How to Train Your Dog to Stay Off the Sofa

When training your dog to stay off the sofas there are a few simple rules that should be followed to optimise your success. Firstly, it important to ensure that everyone in the family follows the ‘no dogs on the sofa rule’ as failure by anyone in the family to enforce this rule is likely to result inĀ  nothing but confusion for the dog. In addition to this, it is also important to consider what will happen when the dog is left alone in the house – what areas of the house will you allow the dog access? Ideally, you don’t want your pet to have access to sofas or chairs while you are out of the house as this could cause further confusion for the dog by creating a situation where it is able to sit on the furniture without reproach. In addition, this confusion could result in hostility from the dog when attempts are made to intervene and remove the dog from the sofa.

As well as setting basic ground rules as outlined above, it is also important that everyone in the family reacts in the same way when the dog jumps on the sofa, which it inevitably will do at some point during it’s training. The important thing to remember here is that you are training your dog to behave how you want it to behave, therefore compliant behaviour should be rewarded. Some people make the mistake of punishing the behaviour that they don’t want, and thus by punishing the dog each time it jumps on the sofa, they risk instilling a sense of fear and possible hostility within the dog.

Essentially, it is important to realise that instead giving a negative response when the dog jumps on the sofa, you should gently coax the dog back onto the floor and give it a treat when it complies – positive behaviour should gain positive rewards. Also, as tempting as it may be to either lift, push or drag the dog off the sofa, this is not recommended as it may result in a negative response from your pet. The only time it is advisable to lift the dog off the sofa is if the dog is still a puppy in which case they are at risk of causing damage to themselves by jumping from high objects.

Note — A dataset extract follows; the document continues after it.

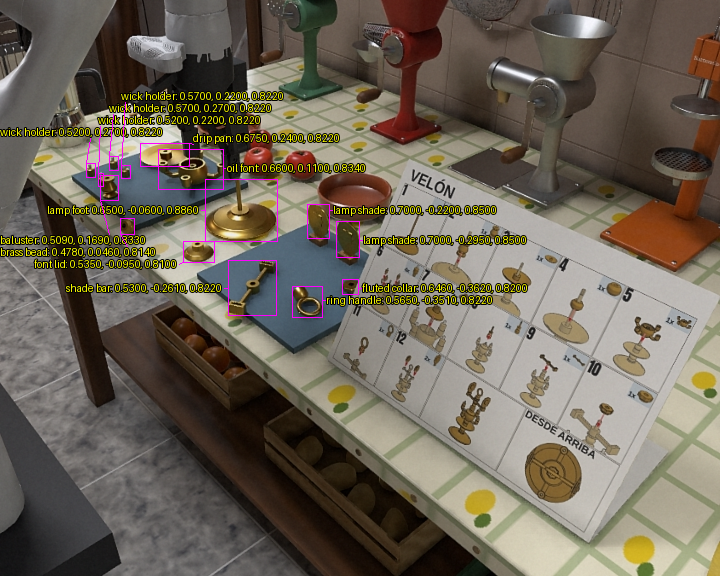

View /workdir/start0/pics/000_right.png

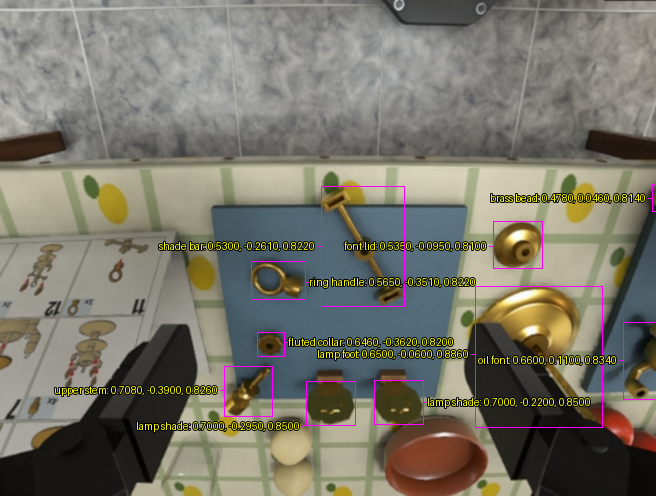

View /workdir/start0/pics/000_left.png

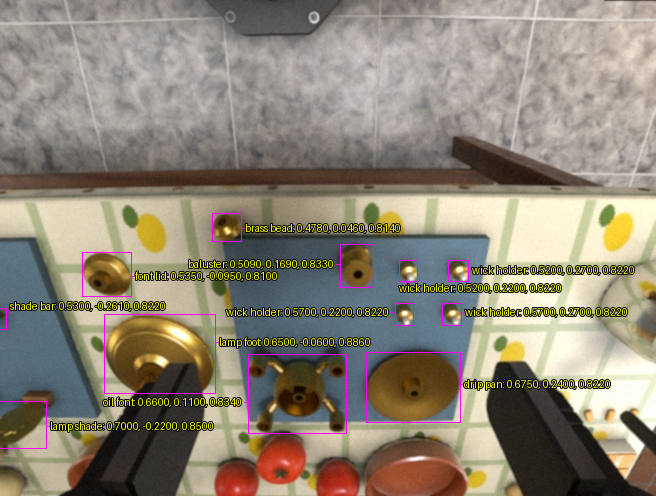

So far we have looked at the various methods that should be used in conjunction to help your dog realise that the sofa is out of bounds. These methods are most effective if they are put in place when the dog is a puppy; however they can be equally effective when used consistently with older dogs too. But the one strategy that is the most effective in keeping your dog off the sofa is by ensuring that it has a comfortable place of its own to sit, such as a cushion or a padded blanket, and, as always, your pet should be rewarded when it uses its own special “doggy seat”.